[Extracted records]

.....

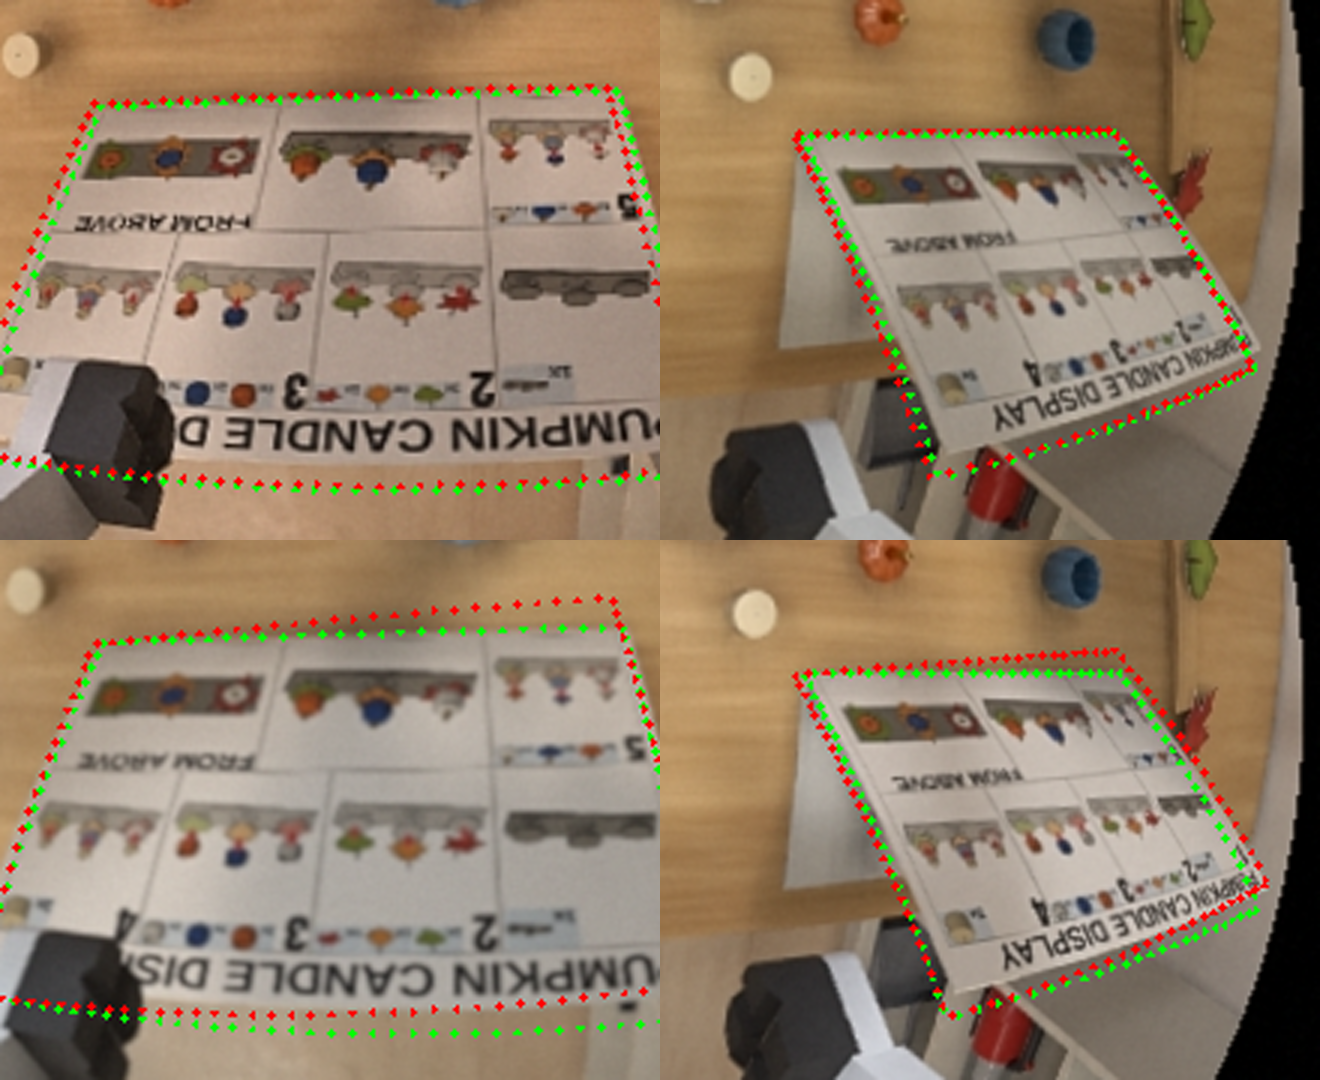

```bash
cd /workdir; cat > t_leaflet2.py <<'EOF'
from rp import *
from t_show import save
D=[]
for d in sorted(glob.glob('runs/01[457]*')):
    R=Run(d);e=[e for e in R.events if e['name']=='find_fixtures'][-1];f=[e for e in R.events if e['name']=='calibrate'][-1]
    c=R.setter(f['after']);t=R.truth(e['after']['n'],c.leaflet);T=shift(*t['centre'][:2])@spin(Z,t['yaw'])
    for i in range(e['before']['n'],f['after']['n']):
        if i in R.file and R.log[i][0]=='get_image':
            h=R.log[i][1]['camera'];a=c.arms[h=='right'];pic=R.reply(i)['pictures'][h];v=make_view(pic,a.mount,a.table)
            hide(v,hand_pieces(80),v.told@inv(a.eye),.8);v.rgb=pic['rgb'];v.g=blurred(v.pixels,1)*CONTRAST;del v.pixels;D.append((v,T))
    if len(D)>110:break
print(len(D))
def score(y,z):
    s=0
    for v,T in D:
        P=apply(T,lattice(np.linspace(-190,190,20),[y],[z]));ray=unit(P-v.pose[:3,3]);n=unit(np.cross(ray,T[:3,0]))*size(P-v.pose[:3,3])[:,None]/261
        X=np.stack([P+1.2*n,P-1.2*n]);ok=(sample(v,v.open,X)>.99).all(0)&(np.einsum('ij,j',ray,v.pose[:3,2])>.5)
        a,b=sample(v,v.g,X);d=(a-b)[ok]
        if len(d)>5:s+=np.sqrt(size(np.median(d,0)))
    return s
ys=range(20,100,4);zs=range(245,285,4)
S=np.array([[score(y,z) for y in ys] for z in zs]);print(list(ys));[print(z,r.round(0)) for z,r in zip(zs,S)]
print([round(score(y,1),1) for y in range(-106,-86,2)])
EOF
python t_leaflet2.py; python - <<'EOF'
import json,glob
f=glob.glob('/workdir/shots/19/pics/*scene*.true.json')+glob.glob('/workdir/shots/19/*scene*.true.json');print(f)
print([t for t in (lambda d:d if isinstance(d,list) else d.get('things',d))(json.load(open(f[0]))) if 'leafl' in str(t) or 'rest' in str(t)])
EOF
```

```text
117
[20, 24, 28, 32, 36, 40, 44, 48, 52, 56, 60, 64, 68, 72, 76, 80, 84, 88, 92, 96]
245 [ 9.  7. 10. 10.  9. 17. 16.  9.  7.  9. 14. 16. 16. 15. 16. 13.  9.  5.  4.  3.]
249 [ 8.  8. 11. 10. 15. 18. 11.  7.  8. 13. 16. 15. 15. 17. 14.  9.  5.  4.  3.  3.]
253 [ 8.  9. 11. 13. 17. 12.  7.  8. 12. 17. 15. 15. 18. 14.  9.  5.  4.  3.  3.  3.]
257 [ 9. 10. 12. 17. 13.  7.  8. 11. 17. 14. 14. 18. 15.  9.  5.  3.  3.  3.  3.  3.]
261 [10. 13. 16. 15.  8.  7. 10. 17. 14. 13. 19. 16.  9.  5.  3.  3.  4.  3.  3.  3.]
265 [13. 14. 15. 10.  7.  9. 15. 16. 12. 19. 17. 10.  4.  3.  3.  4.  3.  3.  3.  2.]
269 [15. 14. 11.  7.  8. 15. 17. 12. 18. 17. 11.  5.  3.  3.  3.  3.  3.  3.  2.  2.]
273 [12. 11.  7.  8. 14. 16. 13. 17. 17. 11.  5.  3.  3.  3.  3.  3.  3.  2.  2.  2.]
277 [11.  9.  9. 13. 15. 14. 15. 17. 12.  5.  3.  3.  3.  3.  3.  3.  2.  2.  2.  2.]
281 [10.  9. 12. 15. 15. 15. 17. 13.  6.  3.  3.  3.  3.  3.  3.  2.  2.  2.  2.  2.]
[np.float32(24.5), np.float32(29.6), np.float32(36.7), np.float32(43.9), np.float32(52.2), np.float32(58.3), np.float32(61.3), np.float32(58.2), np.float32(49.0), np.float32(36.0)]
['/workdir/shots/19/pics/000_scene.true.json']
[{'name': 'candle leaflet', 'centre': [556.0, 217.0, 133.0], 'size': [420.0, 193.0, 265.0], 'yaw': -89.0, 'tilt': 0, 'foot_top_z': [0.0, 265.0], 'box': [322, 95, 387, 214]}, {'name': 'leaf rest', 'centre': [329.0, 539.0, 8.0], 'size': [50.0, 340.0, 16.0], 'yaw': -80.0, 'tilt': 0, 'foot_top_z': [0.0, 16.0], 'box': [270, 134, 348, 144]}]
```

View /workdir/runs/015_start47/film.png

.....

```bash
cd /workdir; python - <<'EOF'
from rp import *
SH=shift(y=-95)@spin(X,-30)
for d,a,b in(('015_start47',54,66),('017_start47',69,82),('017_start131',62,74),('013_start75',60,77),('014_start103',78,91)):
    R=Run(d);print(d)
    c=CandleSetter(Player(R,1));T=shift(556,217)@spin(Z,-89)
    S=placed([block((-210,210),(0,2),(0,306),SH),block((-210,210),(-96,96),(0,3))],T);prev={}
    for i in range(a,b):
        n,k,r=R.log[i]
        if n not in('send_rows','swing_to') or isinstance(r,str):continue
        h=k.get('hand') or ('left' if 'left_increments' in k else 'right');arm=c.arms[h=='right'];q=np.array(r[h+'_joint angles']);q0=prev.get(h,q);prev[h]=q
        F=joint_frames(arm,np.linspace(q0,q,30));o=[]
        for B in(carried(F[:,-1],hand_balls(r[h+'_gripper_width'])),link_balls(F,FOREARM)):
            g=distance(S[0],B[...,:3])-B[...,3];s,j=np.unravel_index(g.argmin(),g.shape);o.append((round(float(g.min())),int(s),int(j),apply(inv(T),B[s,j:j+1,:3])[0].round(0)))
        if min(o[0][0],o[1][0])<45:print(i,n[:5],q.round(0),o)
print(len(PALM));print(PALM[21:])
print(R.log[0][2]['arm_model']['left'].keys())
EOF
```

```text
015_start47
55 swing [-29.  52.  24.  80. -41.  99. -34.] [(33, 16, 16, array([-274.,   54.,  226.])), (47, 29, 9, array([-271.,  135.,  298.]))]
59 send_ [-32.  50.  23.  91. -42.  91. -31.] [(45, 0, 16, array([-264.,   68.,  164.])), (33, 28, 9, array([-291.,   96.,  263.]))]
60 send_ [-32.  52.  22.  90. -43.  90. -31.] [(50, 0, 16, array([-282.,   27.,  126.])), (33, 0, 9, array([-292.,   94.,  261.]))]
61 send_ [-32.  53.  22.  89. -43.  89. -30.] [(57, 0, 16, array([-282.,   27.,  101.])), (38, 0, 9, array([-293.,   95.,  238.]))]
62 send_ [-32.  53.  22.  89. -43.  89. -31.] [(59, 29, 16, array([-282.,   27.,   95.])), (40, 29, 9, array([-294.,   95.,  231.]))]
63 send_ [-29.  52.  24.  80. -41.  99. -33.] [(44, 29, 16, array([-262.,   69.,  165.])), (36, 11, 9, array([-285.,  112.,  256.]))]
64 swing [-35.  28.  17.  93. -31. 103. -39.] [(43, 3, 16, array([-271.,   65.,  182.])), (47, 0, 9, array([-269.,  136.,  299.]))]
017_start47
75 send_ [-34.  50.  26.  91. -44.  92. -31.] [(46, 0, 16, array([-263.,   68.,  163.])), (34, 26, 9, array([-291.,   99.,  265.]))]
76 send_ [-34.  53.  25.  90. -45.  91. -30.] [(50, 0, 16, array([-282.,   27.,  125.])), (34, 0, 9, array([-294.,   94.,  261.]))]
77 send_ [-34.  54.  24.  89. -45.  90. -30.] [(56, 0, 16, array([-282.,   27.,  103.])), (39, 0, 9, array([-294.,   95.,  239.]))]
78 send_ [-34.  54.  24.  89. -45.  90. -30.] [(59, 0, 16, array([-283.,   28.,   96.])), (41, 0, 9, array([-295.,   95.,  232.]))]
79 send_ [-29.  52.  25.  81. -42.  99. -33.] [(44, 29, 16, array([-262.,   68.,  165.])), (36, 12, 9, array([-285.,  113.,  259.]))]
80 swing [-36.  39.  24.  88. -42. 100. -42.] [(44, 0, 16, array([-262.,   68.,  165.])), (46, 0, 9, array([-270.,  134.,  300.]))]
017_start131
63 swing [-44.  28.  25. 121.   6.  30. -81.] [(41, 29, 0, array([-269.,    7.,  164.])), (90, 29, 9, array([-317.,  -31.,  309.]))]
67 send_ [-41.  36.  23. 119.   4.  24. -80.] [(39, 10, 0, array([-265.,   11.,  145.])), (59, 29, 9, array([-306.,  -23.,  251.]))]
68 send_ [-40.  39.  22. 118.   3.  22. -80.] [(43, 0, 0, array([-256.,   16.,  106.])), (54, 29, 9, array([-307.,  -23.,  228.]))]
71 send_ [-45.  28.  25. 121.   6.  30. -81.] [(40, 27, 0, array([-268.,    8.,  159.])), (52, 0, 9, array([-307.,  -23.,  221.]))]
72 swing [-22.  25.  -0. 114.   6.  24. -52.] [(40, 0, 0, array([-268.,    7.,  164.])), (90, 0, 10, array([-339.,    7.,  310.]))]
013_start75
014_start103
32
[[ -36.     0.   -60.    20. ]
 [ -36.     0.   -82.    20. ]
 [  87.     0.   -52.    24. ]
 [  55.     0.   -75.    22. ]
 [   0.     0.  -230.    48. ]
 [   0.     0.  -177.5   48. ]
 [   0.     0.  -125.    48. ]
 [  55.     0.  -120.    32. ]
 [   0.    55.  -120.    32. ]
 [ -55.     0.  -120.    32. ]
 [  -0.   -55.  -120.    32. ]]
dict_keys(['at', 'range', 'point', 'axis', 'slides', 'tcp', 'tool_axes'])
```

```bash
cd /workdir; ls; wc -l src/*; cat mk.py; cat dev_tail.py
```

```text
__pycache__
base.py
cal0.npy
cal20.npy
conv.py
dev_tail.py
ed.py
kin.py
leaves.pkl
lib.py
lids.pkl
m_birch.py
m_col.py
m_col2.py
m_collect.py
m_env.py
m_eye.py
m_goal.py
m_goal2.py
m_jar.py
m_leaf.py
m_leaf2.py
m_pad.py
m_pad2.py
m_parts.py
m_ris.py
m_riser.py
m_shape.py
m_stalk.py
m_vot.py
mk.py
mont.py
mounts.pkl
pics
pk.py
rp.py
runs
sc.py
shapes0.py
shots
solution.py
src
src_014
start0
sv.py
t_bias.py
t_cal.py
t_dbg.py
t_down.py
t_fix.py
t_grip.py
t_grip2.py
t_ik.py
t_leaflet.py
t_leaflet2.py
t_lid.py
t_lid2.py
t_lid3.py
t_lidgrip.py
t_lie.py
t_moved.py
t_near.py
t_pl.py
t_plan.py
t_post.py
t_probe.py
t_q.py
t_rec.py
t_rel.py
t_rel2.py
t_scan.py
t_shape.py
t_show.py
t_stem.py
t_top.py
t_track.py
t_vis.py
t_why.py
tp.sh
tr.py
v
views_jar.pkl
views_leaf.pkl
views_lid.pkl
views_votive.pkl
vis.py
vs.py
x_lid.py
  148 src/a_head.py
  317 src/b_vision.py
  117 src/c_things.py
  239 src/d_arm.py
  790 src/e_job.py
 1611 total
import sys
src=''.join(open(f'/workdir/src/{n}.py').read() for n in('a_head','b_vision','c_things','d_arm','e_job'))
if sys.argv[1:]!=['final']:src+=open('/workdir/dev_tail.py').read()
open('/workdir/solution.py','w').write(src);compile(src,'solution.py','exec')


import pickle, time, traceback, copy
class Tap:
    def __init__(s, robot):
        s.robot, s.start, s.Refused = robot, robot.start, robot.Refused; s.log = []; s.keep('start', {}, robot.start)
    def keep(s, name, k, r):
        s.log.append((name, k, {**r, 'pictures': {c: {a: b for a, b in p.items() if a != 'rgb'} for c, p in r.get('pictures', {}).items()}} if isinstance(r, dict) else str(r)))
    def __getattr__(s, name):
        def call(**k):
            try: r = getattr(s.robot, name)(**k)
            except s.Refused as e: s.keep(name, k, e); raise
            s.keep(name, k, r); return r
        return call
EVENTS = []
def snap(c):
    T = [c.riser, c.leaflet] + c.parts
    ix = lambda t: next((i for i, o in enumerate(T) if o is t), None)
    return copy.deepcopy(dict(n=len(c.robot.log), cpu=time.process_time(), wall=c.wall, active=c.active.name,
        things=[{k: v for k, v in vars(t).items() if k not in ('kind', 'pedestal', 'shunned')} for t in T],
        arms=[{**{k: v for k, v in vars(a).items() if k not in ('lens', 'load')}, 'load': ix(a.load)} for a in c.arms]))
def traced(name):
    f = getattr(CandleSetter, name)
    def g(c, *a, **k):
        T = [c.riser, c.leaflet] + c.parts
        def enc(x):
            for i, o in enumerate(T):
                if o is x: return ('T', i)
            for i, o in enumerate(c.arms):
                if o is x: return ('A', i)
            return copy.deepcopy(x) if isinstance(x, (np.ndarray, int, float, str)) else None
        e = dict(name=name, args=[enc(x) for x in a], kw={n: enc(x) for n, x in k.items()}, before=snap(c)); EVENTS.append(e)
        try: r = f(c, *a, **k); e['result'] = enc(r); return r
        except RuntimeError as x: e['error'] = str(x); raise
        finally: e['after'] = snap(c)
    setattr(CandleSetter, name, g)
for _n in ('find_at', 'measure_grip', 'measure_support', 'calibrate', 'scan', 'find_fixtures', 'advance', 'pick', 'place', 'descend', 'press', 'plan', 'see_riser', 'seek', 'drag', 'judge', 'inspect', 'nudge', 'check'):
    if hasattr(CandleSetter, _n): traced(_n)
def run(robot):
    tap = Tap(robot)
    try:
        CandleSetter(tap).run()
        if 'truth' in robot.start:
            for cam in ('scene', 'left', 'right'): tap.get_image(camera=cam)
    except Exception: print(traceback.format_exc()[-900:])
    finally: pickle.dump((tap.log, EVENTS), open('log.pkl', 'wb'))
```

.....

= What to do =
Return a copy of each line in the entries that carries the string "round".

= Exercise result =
S=np.array([[score(y,z) for y in ys] for z in zs]);print(list(ys));[print(z,r.round(0)) for z,r in zip(zs,S)]
print([round(score(y,1),1) for y in range(-106,-86,2)])
            g=distance(S[0],B[...,:3])-B[...,3];s,j=np.unravel_index(g.argmin(),g.shape);o.append((round(float(g.min())),int(s),int(j),apply(inv(T),B[s,j:j+1,:3])[0].round(0)))
        if min(o[0][0],o[1][0])<45:print(i,n[:5],q.round(0),o)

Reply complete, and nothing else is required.